Peter J. Dougherty


Peter J. Dougherty received his initial experience as an economics editor at McGraw Hill, and in 1985 became Basil Blackwell’s first American editorial director. He went on to do trade publishing at The Free Press until 1992, when he joined Princeton University Press, where he is now Publisher and Senior Economics Editor. Dougherty’s list of published authors includes some of the world’s most distinguished social scientists, among them over a half dozen Nobel prize-winners. He writes and lectures about social science publishing and about economic culture. His articles have appeared in the Financial Times, The Los Angeles Times, The Chronicle of Higher Education, The American Economic Review, The Journal of Scholarly Publishing, The American Sociologist, and elsewhere.

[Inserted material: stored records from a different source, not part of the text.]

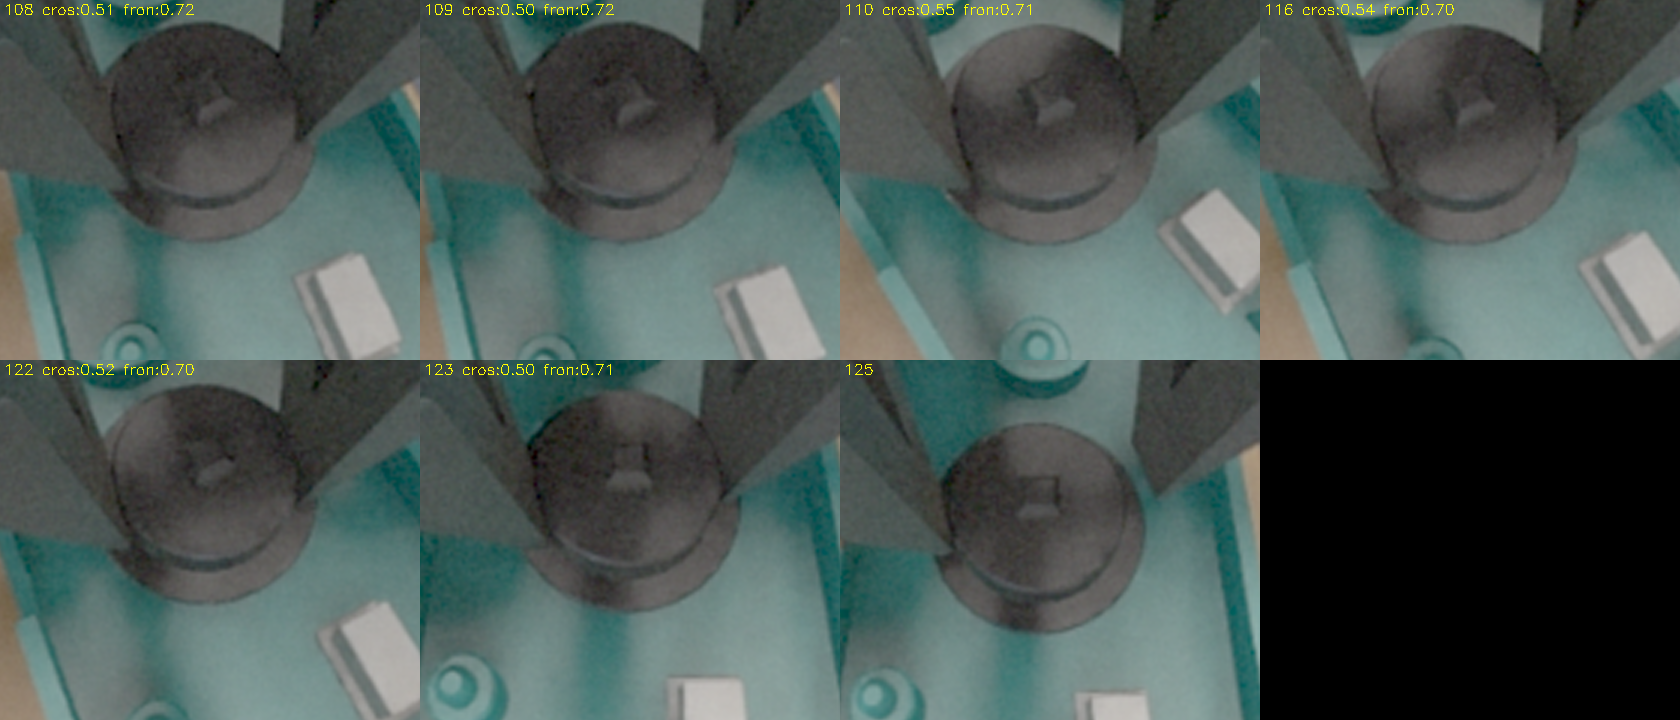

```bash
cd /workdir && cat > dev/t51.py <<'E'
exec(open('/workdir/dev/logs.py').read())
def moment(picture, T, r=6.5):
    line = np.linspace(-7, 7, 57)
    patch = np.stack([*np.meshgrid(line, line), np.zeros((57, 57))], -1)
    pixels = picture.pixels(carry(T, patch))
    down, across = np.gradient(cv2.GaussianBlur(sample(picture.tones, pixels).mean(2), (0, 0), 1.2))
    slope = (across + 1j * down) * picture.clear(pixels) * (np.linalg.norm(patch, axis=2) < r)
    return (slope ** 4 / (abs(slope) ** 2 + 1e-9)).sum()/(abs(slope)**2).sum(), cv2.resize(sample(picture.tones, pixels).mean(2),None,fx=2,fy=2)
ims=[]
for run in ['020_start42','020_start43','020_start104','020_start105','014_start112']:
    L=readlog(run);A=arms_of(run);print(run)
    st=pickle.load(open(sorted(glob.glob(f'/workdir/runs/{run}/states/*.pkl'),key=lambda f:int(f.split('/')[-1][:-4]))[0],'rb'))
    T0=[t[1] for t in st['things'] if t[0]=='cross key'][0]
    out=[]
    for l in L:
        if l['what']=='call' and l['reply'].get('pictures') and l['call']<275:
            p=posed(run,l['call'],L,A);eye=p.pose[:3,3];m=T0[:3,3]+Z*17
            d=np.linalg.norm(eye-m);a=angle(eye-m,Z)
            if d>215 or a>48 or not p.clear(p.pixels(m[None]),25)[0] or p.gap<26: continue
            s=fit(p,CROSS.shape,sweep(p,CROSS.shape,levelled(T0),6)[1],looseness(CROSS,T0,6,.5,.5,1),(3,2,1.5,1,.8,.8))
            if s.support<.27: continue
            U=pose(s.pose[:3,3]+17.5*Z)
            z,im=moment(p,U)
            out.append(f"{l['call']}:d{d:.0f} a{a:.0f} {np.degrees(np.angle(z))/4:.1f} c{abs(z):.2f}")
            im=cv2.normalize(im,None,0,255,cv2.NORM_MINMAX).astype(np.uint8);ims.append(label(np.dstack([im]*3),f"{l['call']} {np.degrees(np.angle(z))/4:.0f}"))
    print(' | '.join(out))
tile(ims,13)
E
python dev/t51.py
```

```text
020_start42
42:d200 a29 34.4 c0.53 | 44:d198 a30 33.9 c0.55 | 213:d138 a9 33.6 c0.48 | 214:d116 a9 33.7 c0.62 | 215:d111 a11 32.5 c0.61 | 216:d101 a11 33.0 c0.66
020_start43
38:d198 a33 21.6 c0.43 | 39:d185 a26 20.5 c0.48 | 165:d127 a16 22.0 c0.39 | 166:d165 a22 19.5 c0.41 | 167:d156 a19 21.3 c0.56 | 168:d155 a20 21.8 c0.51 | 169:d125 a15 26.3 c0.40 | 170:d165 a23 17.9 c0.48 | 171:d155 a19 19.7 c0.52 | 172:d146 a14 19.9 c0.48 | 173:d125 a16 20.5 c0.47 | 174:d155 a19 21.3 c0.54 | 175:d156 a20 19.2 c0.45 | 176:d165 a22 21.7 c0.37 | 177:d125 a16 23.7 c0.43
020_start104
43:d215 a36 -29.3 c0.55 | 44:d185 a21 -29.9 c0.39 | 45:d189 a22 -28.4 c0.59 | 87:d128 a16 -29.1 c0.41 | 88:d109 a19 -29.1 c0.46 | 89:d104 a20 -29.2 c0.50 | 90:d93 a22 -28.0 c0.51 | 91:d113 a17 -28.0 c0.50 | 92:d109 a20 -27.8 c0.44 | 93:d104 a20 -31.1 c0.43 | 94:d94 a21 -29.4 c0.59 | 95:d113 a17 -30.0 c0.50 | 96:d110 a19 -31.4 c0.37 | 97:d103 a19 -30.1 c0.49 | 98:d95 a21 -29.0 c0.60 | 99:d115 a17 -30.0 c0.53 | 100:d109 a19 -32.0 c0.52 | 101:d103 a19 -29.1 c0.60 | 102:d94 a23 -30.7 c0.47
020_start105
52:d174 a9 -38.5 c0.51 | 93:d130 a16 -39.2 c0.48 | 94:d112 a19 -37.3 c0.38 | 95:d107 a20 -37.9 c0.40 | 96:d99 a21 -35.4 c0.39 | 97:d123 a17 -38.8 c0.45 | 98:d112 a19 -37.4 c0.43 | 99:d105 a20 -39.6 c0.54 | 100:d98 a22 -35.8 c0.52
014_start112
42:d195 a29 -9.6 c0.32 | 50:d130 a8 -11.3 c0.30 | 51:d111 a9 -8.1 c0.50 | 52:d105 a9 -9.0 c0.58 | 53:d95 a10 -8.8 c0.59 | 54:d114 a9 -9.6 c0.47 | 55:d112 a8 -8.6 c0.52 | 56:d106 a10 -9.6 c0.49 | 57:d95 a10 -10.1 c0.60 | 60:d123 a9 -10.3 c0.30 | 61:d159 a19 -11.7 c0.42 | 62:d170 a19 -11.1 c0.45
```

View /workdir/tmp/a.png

Papers Published in World Economics:


Speaking in Tongues

Over the past half century, a global economic language—a vernacular—has emerged. This vernacular, like any such language, has formed the foundation of much of contemporary economic culture across nations, and has facilitated communication on economics around the world. Two books have served as particularly rich sources of this economic vernacular, Paul Samuelson’s Economics (now with William Nordhaus), originally published in 1948, and Robert Heilbroner’s The Worldly Philosophers, first appearing in 1953. Peter J. Dougherty traces the history of these two modern classics and their influence—the former on scientific understanding, the latter on critical perspective—on the millions of students who passed through economic principles courses in the generations since the post-war publication of these books.